One is reminded of the artistic growth-spurt the Beatles went through in 1965-66 as they shed their cover band beginning and revealed the true depths of their Rubber Soul. Using vintage keyboards and actual tape recorders, this has the warmth of old mahogany seasoned with oil and flesh and undisguised affection. Realized by producers Eric Valentine and Tony Berg, everything carries a richness that’s only likely to improve with time. Even the more obvious picks for singles like “Somebody More Like You” have a '60s/'70s buoyancy that suggests their songs will be beloved oldies 20 years on.
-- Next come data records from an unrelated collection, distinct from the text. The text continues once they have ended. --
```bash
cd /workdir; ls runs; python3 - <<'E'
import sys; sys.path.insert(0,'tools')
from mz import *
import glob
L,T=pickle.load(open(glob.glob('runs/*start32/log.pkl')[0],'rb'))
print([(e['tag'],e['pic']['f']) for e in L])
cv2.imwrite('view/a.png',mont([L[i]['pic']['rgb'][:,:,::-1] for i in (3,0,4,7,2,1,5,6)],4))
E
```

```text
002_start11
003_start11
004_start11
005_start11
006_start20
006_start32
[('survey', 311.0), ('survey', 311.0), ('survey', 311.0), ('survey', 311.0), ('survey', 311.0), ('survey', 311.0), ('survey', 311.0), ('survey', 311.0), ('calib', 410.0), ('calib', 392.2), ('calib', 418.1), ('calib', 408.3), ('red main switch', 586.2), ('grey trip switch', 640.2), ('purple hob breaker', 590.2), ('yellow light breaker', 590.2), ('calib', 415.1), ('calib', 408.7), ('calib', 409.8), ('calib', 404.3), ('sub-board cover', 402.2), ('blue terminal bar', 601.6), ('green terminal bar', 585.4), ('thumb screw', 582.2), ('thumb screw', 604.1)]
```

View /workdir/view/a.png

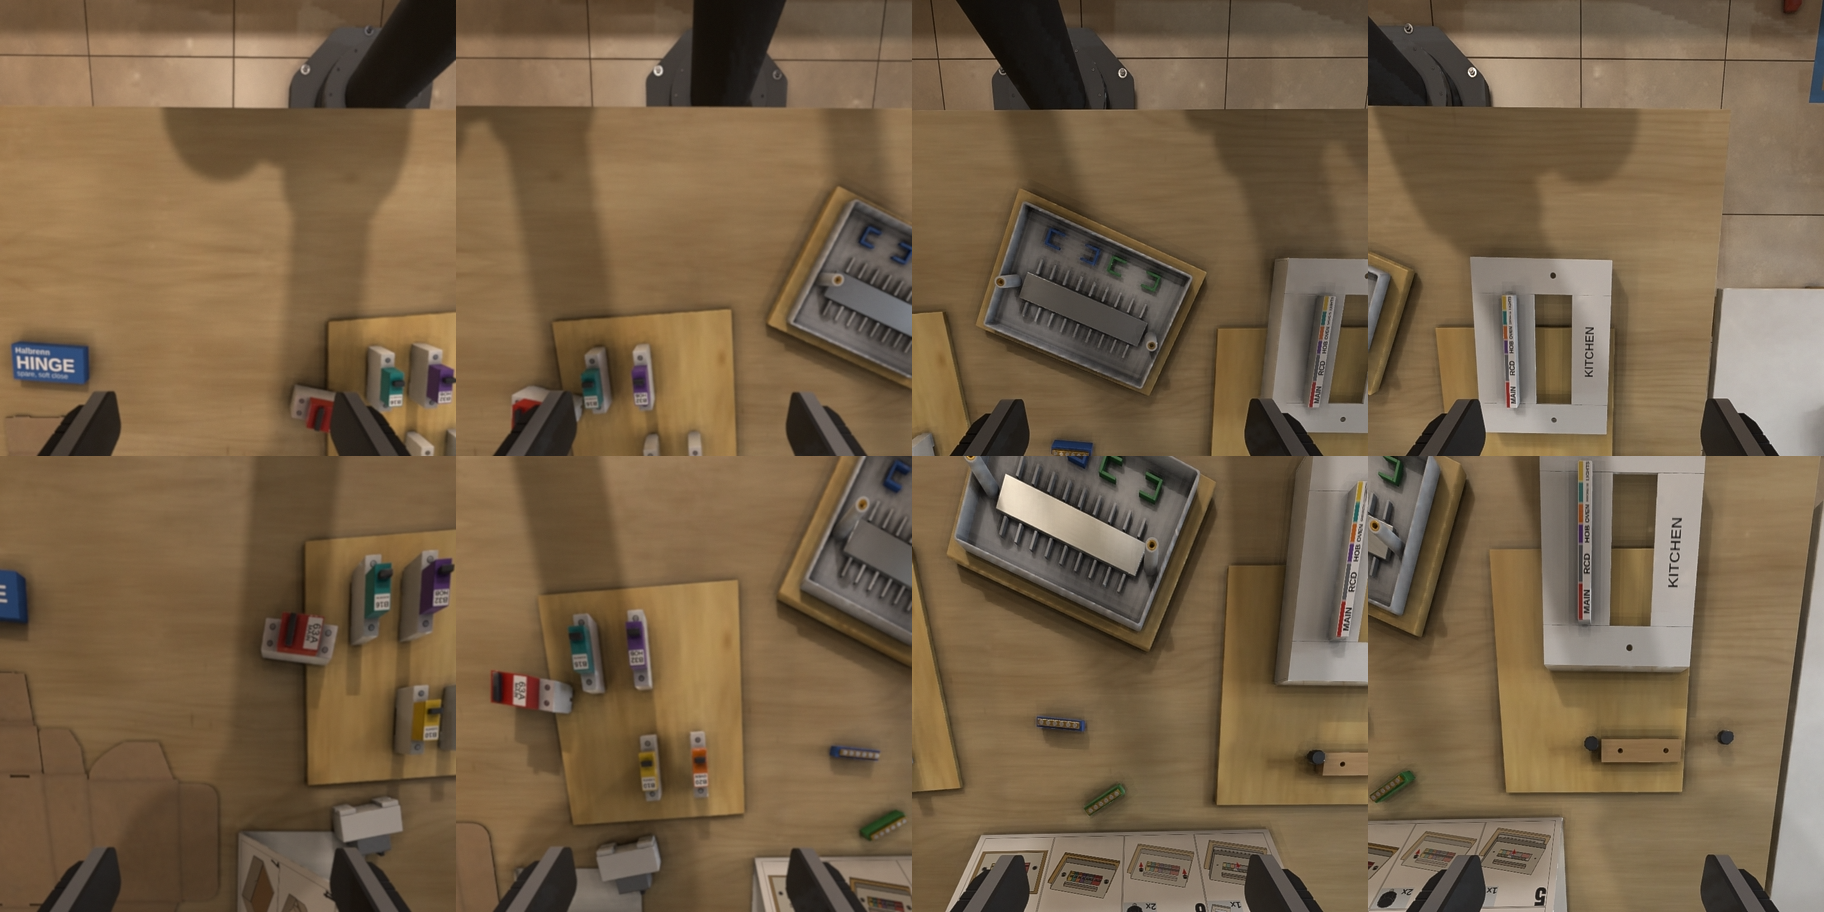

What really catches the ear is the nuanced delicacy of everything. Each element is layered so carefully that there’s not a bit of fat anywhere. A single instrument can carry a tune – a mandolin plucked just so or a fiddle dancing on an evergreen breeze. When they breathe into the mic, it truly fills the lungs. As the world grows noisier, more aggressive, and more impatient by the day, it’s revitalizing to hear something this restrained. This is the kind of music we live with, revisited in the morning and enjoyed after the chores and children are put to bed. As sweetly as this goes down, there are plenty of thick ideas here. Any album that opens with these lines is worth giving a few passes to sink in:
Where can a sick man go
When he can’t choke down the medicine the old man knows
Given their youth (all three are in their early twenties), this could be the start of a really epic run. Taking their sack of silver and running straight to the hills, Nickel Creek are a rare breed that shuns easy answers, easy choices, for something that will resonate over the years. If they keep this up, we’ll be talking about them when they’re old and gray with the same wide-eyed enthusiasm.